Слушая Ульяну, Аугусту становилось все более стыдно на душе за самого себя. Ему было так стыдно и так противно, что он даже про последний Указ позабыл в тот горестный час. Он только сидел и корчился в душевной муке, обхватив голову руками и тихо постанывая иногда от боли в сердце и от ненависти к самому себе: ведь это не отец Ульяны — Иван Иванович Рукавишников, а он сам, Аугуст Бауэр должен был находиться рядом с женой своей, и защищать ее. История Ульяны потрясла Аугуста: годы спустя он все еще помнил ее во всех подробностях, и вспоминал ее каждый раз, когда Ульяна переживала из-за сына в будущем, и каждый раз казнился угрызениями совести заново…
* * *
В тот день и час, когда Аугуст пробирался к своему камню, к школе подъехала зеленая «Победа» с Алма-Атинскими номерами, из нее вылез молодой красавец в богатой шубе и направился к школе; водитель остался в машине ждать.

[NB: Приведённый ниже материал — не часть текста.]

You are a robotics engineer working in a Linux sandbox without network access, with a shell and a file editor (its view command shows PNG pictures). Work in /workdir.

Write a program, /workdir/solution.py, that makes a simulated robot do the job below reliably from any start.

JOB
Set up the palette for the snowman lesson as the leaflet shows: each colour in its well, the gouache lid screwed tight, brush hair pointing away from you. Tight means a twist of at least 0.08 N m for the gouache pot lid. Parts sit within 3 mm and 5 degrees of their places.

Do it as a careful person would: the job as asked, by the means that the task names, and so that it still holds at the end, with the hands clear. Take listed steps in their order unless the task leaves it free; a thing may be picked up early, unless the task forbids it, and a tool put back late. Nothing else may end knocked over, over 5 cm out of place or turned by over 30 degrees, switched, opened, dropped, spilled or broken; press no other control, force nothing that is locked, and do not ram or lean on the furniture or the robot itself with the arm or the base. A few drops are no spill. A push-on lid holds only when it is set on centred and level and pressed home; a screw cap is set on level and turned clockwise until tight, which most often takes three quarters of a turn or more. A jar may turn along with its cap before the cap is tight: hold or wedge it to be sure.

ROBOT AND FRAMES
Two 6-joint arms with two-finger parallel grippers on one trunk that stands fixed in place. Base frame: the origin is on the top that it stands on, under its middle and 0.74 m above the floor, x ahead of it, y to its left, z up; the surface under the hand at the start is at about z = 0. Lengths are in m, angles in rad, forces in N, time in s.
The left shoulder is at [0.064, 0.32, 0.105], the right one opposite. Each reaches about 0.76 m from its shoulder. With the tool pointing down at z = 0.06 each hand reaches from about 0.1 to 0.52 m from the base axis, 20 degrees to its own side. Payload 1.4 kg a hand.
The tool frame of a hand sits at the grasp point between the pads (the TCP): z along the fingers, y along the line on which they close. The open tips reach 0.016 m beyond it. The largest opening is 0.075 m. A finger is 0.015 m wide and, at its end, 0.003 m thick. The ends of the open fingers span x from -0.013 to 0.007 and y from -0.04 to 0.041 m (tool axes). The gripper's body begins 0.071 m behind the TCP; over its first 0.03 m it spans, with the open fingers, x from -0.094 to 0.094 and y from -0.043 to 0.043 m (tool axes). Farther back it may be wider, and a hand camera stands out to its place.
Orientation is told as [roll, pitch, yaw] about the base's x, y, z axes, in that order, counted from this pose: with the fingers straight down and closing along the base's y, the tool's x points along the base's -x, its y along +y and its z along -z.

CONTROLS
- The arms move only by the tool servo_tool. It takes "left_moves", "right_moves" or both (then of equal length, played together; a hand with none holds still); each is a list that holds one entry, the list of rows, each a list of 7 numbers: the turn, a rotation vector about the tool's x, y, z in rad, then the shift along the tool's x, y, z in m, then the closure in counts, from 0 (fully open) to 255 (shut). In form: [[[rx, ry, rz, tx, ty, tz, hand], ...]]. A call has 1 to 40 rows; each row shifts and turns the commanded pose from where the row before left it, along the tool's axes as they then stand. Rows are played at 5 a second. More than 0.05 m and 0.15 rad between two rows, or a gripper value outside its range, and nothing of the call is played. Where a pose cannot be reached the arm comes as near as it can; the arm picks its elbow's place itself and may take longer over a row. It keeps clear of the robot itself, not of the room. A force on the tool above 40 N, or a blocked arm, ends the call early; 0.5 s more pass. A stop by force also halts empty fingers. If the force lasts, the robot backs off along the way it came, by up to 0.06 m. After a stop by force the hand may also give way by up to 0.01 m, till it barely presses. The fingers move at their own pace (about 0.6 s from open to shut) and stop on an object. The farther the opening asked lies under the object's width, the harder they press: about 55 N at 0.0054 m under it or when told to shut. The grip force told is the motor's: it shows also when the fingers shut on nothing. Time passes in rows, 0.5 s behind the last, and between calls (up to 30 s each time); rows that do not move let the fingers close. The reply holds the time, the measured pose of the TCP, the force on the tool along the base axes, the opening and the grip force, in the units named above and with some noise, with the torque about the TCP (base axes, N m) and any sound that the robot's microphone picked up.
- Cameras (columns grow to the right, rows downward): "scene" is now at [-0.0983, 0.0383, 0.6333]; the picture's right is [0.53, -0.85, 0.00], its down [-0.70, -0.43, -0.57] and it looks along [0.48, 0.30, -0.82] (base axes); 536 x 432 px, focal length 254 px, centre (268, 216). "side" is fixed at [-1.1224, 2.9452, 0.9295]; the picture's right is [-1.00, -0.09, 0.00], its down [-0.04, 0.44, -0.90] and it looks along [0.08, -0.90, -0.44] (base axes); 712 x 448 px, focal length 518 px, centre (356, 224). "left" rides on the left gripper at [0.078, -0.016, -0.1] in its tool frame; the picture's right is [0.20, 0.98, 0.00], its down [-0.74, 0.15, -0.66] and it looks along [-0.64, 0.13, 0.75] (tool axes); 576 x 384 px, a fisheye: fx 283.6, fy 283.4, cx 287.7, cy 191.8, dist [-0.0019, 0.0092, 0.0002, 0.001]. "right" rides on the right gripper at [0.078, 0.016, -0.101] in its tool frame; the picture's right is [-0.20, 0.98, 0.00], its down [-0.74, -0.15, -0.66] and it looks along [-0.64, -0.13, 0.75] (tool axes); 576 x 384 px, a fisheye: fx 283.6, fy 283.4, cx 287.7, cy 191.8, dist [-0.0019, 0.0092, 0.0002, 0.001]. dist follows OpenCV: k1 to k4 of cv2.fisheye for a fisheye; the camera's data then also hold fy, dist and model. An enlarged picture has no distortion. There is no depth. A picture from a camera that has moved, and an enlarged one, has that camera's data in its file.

Школьные работники знали только одного представителя Бога на земле — заведующего РайОНО Виталия Корнеевича — нервного мужчину в проволочных очках, с пузырями на брючных коленях и пронзительным голосом, разговаривающим с очень страшной, трагически-вопрошающей интонацией. Перед Виталием Корнеевичем трепетали все шкрабы, включая звонариху, которая не трепетала в свое время даже перед батькой Махно, когда он занял ее родное село на Украине когда-то. И вот открылась дверь, и в школу вошел роскошный незнакомец. Старушка-звонариха как раз сидела на пороге директорского кабинета, чтобы видеть одновременно и входную дверь, и играющего на полу директорского кабинета Спартака. Узрев неописуемо важного товарища, каких в окрестных степях еще никто никогда не видел, старушка логическим усилием ума сообразила, что раз это не Виталий Корнеевич, заместитель Бога, то значит — сам господь Бог лично. Она сидела на низкой табуреточке с вязанием в руках перед огромным будильником, стоящим на табуретке напротив, и прятала в подоле теплого халата ярко надраенный бронзовый колокол, в сторону которого постоянно зыркал черными косыми глазками Спартачок, чрезвычайно заинтригованный этой красивой, звонкой игрушкой и старающийся не упустить момент, когда бабка соберется звонить с урока и даст ему потрясти колокол. Так вот: узрев в дверях самого господа Бога казахской национальности, старушка схватила колокол и дала аварийный звонок необычайной силы звука: звонок с урока, только что начавшегося. Ученики радостно повалили из классов в коридор, три возмущенных, озадаченных и испуганных учителя один за другим выскочили вслед за учениками. Одним из этих учителей была и сама директор школы Ульяна Ивановна. В пришельце она немедленно опознала Алишера, и ноги ее ослабели до того, что она пошатнулась. Директор, следуя чисто административному инстинкту, приказала старушке немедленно звонить снова на урок, и направилась к себе в директорский кабинет, где Спартачок возмущенно сверкал глазками: опять бабка его подвела. Сам он играл в кубики, которые теперь пнул ногой в досаде. (Ульяне приходилось все те дни брать сына с собой на работу, потому что старая тетка Стеша хворала и лежала лежмя: какая из нее нянька…). Алишер без лишних слов последовал за Ульяной Ивановной. За всем этим процессом наблюдали, приоткрыв рты на разную ширину — пропорционально умственным способностям — ученики и учителя, включая сюда и звонариху, которая от растерянности яростно трясла будильником вместо бронзового колокола.